Penny Francis, co-author with Henryk Jurkowski of both A History of European Puppetry: From Its Origins to the End of the 19th Century, and History of European Puppetry: The Twentieth Century, tirelessly writes and lectures about puppetry.(Both books are great resources, by the way.)

Here are some excerpts from a lecture given at LATVIJAS JAUNĀ TEĀTRA INSTITŪTS during the Homo Alibi festival, August 27, 2008. The entire article can be found at: http://www.theatre.lv/en/index.php?parent=215

“Puppetry’s rise to the mainstream in theatre can be mainly attributed to the rise or the return of the public’s interest in a theatre that offers as much visual and musical enjoyment as verbal. It may be termed a ‘Total Theatre’ since it draws on a plurality of performance disciplines and resources.….. According to Mario Kotliar, an Israeli writer, theatre has reached the stage of "open composition", in which verbal communication no longer possesses the pre-eminence it had in the past.…. In conventional drama, the spectator is in a recognisable world. Perhaps the content of the play is personal, but its dialectical laws are universal. In visual theatre, however, these rules are suspended and replaced by a private logic, based upon artistic associations; the viewer enters the creator′s mind…. The production, moreover, requires our participation, because visual theatre provokes the audience′s own associations.                        (from Fa Chu Ebert, "Bama", Jerusalem′s Visual Theatre, "Assaph C" 1990, no.6, p.160)

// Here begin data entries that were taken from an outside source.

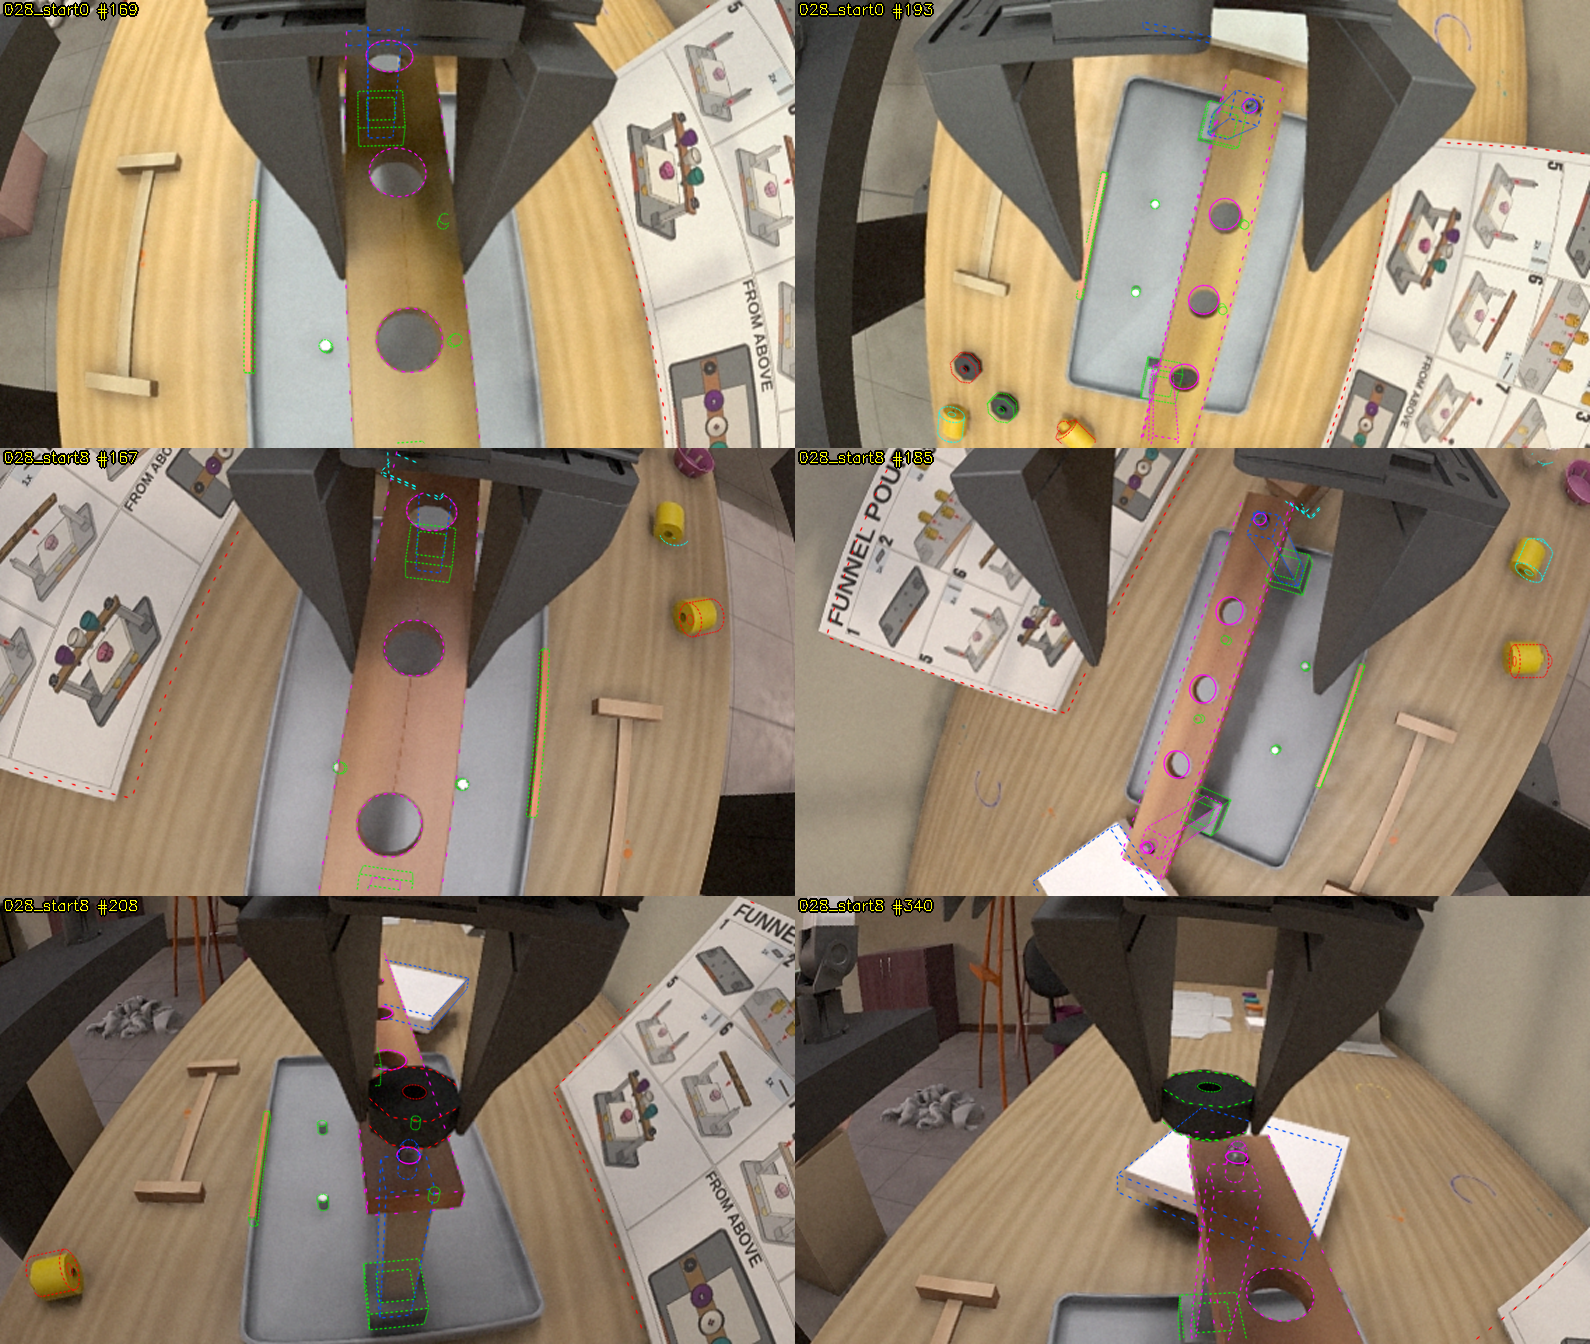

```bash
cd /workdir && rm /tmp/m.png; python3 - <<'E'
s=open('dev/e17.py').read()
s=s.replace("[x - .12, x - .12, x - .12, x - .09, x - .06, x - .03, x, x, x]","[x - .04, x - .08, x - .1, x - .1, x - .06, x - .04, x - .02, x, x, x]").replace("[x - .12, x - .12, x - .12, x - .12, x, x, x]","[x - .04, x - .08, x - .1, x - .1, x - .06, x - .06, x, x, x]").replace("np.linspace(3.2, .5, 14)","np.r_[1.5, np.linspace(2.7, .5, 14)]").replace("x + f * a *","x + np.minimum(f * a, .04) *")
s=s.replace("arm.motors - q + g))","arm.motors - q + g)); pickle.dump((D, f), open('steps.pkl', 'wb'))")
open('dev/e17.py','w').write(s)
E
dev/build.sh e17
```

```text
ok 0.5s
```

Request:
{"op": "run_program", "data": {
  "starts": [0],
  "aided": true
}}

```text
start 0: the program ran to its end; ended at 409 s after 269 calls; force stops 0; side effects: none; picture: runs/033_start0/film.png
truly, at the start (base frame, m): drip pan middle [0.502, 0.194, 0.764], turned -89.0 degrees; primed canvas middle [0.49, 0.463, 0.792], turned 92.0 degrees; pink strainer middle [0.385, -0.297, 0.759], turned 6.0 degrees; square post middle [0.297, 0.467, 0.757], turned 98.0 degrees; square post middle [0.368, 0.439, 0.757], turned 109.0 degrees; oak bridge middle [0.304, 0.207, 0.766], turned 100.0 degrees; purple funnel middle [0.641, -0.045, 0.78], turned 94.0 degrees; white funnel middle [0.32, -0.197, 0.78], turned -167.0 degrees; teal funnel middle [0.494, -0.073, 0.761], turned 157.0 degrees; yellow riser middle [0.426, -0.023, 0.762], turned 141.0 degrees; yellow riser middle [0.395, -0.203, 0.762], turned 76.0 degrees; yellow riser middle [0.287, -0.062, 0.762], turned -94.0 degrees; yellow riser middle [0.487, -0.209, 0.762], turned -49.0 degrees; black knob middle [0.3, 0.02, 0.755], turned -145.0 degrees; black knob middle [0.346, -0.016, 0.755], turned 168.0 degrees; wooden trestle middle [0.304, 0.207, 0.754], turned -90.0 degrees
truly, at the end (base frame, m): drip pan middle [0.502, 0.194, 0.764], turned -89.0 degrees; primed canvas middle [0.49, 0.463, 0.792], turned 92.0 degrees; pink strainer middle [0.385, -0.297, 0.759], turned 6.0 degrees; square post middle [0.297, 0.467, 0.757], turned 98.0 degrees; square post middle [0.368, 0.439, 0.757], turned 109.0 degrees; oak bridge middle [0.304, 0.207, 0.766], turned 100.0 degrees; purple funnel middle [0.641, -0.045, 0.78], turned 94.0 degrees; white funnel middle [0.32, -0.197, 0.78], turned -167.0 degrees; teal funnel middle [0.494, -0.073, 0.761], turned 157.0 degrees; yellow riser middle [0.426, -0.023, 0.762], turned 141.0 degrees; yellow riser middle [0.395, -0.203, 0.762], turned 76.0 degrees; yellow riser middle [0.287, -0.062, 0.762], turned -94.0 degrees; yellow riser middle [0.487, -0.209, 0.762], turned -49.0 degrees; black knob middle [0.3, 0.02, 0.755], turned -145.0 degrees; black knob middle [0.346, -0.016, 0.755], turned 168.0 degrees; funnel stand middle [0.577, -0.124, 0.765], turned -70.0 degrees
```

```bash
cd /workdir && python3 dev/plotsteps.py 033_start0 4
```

 “The proposed list of criteria for the critic when reviewing and evaluating performance with puppet figures and objects:
  • Personal enjoyment/satisfaction or their opposites
  • Originality of the conception, the idea.
  • Compatibility of the dramaturgy – why did the producers use puppets or animated objects?
  • The artistic or poetic level of the text or scenario.
  • The aesthetic integrity of the whole: lighting, sound, materials, colours, scale, movement and speech style.
  • The execution: the level of visual invention, the organisation of the space, the lighting, the choreography of the puppets, the skill of the puppeteers in animating the figures and objects and convincing the spectators of their liveness.
  • The crafting skills manifested in: the puppets, the settings, the manipulation, the acting etc.
Some things to think about......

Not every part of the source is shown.